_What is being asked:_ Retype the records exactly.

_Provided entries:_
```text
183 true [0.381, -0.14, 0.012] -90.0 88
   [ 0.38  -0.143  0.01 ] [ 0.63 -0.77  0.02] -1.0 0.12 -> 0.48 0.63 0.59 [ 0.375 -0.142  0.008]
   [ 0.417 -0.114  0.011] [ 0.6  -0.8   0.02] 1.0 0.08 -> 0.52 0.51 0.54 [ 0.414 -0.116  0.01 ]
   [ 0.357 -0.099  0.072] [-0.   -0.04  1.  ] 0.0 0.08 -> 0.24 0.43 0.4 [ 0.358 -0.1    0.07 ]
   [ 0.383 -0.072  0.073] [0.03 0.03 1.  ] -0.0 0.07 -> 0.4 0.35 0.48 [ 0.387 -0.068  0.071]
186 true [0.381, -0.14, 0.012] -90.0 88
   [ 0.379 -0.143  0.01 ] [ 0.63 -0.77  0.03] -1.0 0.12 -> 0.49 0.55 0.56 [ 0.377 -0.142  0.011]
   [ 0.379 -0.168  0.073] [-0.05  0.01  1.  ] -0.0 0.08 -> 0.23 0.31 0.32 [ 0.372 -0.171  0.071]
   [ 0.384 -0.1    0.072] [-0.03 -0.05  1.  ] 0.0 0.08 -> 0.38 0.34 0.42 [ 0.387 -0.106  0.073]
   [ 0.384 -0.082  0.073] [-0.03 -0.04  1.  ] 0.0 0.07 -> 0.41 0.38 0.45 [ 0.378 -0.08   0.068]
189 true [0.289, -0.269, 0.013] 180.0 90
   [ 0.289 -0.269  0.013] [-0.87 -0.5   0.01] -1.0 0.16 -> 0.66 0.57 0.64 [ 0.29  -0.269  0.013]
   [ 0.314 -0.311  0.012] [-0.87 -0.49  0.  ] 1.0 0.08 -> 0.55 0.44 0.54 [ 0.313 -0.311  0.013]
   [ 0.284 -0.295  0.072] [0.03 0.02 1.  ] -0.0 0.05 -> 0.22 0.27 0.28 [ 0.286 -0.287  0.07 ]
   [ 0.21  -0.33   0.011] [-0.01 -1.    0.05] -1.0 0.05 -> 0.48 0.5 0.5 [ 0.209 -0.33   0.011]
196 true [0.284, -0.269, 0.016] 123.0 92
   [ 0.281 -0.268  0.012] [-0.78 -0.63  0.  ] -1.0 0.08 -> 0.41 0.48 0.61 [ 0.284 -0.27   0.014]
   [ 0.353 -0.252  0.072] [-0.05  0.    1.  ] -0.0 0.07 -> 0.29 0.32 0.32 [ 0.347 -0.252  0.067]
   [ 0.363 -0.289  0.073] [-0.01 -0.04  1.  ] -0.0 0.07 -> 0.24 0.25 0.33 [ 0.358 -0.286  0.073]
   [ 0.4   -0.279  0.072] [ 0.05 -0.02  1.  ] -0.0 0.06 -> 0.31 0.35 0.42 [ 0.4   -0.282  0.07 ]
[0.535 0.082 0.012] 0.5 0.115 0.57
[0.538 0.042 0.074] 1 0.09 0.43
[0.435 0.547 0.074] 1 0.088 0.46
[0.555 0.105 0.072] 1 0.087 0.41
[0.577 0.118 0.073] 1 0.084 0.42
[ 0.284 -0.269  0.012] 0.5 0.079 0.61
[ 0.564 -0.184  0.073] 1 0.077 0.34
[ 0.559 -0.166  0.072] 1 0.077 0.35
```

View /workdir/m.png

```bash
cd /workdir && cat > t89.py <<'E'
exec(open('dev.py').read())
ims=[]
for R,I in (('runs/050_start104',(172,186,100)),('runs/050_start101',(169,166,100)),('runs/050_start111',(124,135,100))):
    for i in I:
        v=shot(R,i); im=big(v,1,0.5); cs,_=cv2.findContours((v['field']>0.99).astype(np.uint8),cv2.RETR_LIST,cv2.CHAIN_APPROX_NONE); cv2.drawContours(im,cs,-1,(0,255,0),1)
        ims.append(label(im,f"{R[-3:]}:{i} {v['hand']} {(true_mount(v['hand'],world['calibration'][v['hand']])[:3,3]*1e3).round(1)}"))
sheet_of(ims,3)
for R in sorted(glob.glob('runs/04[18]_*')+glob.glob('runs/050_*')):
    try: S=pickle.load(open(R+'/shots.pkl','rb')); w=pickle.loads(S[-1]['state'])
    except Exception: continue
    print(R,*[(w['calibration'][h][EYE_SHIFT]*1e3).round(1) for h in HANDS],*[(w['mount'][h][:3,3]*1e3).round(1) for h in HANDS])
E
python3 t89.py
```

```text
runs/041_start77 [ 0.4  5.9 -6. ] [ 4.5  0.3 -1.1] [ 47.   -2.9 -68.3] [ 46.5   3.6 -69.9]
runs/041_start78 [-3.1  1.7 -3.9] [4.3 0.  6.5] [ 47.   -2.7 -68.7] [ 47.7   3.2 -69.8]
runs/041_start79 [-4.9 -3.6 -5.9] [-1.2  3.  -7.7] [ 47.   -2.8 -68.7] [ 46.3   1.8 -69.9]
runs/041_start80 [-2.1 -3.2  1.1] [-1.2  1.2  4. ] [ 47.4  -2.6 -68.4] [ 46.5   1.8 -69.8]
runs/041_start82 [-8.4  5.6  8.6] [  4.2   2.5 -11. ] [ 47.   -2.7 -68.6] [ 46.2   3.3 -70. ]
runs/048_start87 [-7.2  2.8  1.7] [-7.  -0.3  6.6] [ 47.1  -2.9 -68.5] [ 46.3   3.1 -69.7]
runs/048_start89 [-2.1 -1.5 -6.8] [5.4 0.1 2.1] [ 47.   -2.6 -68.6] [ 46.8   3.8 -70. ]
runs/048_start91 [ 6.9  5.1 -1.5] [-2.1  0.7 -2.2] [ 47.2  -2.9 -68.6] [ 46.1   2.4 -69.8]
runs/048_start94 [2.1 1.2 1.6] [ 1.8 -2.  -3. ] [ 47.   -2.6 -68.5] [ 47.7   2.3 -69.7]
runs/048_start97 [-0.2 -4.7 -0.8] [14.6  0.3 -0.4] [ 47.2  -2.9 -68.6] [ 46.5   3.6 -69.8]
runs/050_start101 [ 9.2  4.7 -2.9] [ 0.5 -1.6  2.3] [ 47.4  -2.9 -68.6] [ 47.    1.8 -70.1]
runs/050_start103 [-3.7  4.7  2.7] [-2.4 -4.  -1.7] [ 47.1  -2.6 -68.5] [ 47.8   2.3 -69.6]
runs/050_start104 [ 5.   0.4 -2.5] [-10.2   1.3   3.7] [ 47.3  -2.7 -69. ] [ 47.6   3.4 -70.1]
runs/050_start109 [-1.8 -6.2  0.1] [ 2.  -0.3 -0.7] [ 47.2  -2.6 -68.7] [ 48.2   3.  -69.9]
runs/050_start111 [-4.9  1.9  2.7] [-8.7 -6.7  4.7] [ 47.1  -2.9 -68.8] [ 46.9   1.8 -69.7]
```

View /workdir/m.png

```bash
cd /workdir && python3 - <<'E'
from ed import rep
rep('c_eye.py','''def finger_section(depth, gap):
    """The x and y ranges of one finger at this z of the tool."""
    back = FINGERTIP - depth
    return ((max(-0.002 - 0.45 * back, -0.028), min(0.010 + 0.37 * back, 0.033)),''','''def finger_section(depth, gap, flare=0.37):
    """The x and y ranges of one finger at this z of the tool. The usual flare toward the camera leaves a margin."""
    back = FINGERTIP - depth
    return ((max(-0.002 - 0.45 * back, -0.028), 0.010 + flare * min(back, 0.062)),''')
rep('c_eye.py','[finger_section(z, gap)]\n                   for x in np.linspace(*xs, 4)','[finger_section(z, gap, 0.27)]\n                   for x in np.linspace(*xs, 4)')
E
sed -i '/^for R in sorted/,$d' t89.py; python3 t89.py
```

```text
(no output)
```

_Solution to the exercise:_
```text
183 true [0.381, -0.14, 0.012] -90.0 88
   [ 0.38  -0.143  0.01 ] [ 0.63 -0.77  0.02] -1.0 0.12 -> 0.48 0.63 0.59 [ 0.375 -0.142  0.008]
   [ 0.417 -0.114  0.011] [ 0.6  -0.8   0.02] 1.0 0.08 -> 0.52 0.51 0.54 [ 0.414 -0.116  0.01 ]
   [ 0.357 -0.099  0.072] [-0.   -0.04  1.  ] 0.0 0.08 -> 0.24 0.43 0.4 [ 0.358 -0.1    0.07 ]
   [ 0.383 -0.072  0.073] [0.03 0.03 1.  ] -0.0 0.07 -> 0.4 0.35 0.48 [ 0.387 -0.068  0.071]
186 true [0.381, -0.14, 0.012] -90.0 88
   [ 0.379 -0.143  0.01 ] [ 0.63 -0.77  0.03] -1.0 0.12 -> 0.49 0.55 0.56 [ 0.377 -0.142  0.011]
   [ 0.379 -0.168  0.073] [-0.05  0.01  1.  ] -0.0 0.08 -> 0.23 0.31 0.32 [ 0.372 -0.171  0.071]
   [ 0.384 -0.1    0.072] [-0.03 -0.05  1.  ] 0.0 0.08 -> 0.38 0.34 0.42 [ 0.387 -0.106  0.073]
   [ 0.384 -0.082  0.073] [-0.03 -0.04  1.  ] 0.0 0.07 -> 0.41 0.38 0.45 [ 0.378 -0.08   0.068]
189 true [0.289, -0.269, 0.013] 180.0 90
   [ 0.289 -0.269  0.013] [-0.87 -0.5   0.01] -1.0 0.16 -> 0.66 0.57 0.64 [ 0.29  -0.269  0.013]
   [ 0.314 -0.311  0.012] [-0.87 -0.49  0.  ] 1.0 0.08 -> 0.55 0.44 0.54 [ 0.313 -0.311  0.013]
   [ 0.284 -0.295  0.072] [0.03 0.02 1.  ] -0.0 0.05 -> 0.22 0.27 0.28 [ 0.286 -0.287  0.07 ]
   [ 0.21  -0.33   0.011] [-0.01 -1.    0.05] -1.0 0.05 -> 0.48 0.5 0.5 [ 0.209 -0.33   0.011]
196 true [0.284, -0.269, 0.016] 123.0 92
   [ 0.281 -0.268  0.012] [-0.78 -0.63  0.  ] -1.0 0.08 -> 0.41 0.48 0.61 [ 0.284 -0.27   0.014]
   [ 0.353 -0.252  0.072] [-0.05  0.    1.  ] -0.0 0.07 -> 0.29 0.32 0.32 [ 0.347 -0.252  0.067]
   [ 0.363 -0.289  0.073] [-0.01 -0.04  1.  ] -0.0 0.07 -> 0.24 0.25 0.33 [ 0.358 -0.286  0.073]
   [ 0.4   -0.279  0.072] [ 0.05 -0.02  1.  ] -0.0 0.06 -> 0.31 0.35 0.42 [ 0.4   -0.282  0.07 ]
[0.535 0.082 0.012] 0.5 0.115 0.57
[0.538 0.042 0.074] 1 0.09 0.43
[0.435 0.547 0.074] 1 0.088 0.46
[0.555 0.105 0.072] 1 0.087 0.41
[0.577 0.118 0.073] 1 0.084 0.42
[ 0.284 -0.269  0.012] 0.5 0.079 0.61
[ 0.564 -0.184  0.073] 1 0.077 0.34
[ 0.559 -0.166  0.072] 1 0.077 0.35
```

View /workdir/m.png

```bash
cd /workdir && cat > t89.py <<'E'
exec(open('dev.py').read())
ims=[]
for R,I in (('runs/050_start104',(172,186,100)),('runs/050_start101',(169,166,100)),('runs/050_start111',(124,135,100))):
    for i in I:
        v=shot(R,i); im=big(v,1,0.5); cs,_=cv2.findContours((v['field']>0.99).astype(np.uint8),cv2.RETR_LIST,cv2.CHAIN_APPROX_NONE); cv2.drawContours(im,cs,-1,(0,255,0),1)
        ims.append(label(im,f"{R[-3:]}:{i} {v['hand']} {(true_mount(v['hand'],world['calibration'][v['hand']])[:3,3]*1e3).round(1)}"))
sheet_of(ims,3)
for R in sorted(glob.glob('runs/04[18]_*')+glob.glob('runs/050_*')):
    try: S=pickle.load(open(R+'/shots.pkl','rb')); w=pickle.loads(S[-1]['state'])
    except Exception: continue
    print(R,*[(w['calibration'][h][EYE_SHIFT]*1e3).round(1) for h in HANDS],*[(w['mount'][h][:3,3]*1e3).round(1) for h in HANDS])
E
python3 t89.py
```

```text
runs/041_start77 [ 0.4  5.9 -6. ] [ 4.5  0.3 -1.1] [ 47.   -2.9 -68.3] [ 46.5   3.6 -69.9]
runs/041_start78 [-3.1  1.7 -3.9] [4.3 0.  6.5] [ 47.   -2.7 -68.7] [ 47.7   3.2 -69.8]
runs/041_start79 [-4.9 -3.6 -5.9] [-1.2  3.  -7.7] [ 47.   -2.8 -68.7] [ 46.3   1.8 -69.9]
runs/041_start80 [-2.1 -3.2  1.1] [-1.2  1.2  4. ] [ 47.4  -2.6 -68.4] [ 46.5   1.8 -69.8]
runs/041_start82 [-8.4  5.6  8.6] [  4.2   2.5 -11. ] [ 47.   -2.7 -68.6] [ 46.2   3.3 -70. ]
runs/048_start87 [-7.2  2.8  1.7] [-7.  -0.3  6.6] [ 47.1  -2.9 -68.5] [ 46.3   3.1 -69.7]
runs/048_start89 [-2.1 -1.5 -6.8] [5.4 0.1 2.1] [ 47.   -2.6 -68.6] [ 46.8   3.8 -70. ]
runs/048_start91 [ 6.9  5.1 -1.5] [-2.1  0.7 -2.2] [ 47.2  -2.9 -68.6] [ 46.1   2.4 -69.8]
runs/048_start94 [2.1 1.2 1.6] [ 1.8 -2.  -3. ] [ 47.   -2.6 -68.5] [ 47.7   2.3 -69.7]
runs/048_start97 [-0.2 -4.7 -0.8] [14.6  0.3 -0.4] [ 47.2  -2.9 -68.6] [ 46.5   3.6 -69.8]
runs/050_start101 [ 9.2  4.7 -2.9] [ 0.5 -1.6  2.3] [ 47.4  -2.9 -68.6] [ 47.    1.8 -70.1]
runs/050_start103 [-3.7  4.7  2.7] [-2.4 -4.  -1.7] [ 47.1  -2.6 -68.5] [ 47.8   2.3 -69.6]
runs/050_start104 [ 5.   0.4 -2.5] [-10.2   1.3   3.7] [ 47.3  -2.7 -69. ] [ 47.6   3.4 -70.1]
runs/050_start109 [-1.8 -6.2  0.1] [ 2.  -0.3 -0.7] [ 47.2  -2.6 -68.7] [ 48.2   3.  -69.9]
runs/050_start111 [-4.9  1.9  2.7] [-8.7 -6.7  4.7] [ 47.1  -2.9 -68.8] [ 46.9   1.8 -69.7]
```

View /workdir/m.png

```bash
cd /workdir && python3 - <<'E'
from ed import rep
rep('c_eye.py','''def finger_section(depth, gap):
    """The x and y ranges of one finger at this z of the tool."""
    back = FINGERTIP - depth
    return ((max(-0.002 - 0.45 * back, -0.028), min(0.010 + 0.37 * back, 0.033)),''','''def finger_section(depth, gap, flare=0.37):
    """The x and y ranges of one finger at this z of the tool. The usual flare toward the camera leaves a margin."""
    back = FINGERTIP - depth
    return ((max(-0.002 - 0.45 * back, -0.028), 0.010 + flare * min(back, 0.062)),''')
rep('c_eye.py','[finger_section(z, gap)]\n                   for x in np.linspace(*xs, 4)','[finger_section(z, gap, 0.27)]\n                   for x in np.linspace(*xs, 4)')
E
sed -i '/^for R in sorted/,$d' t89.py; python3 t89.py
```

```text
(no output)
```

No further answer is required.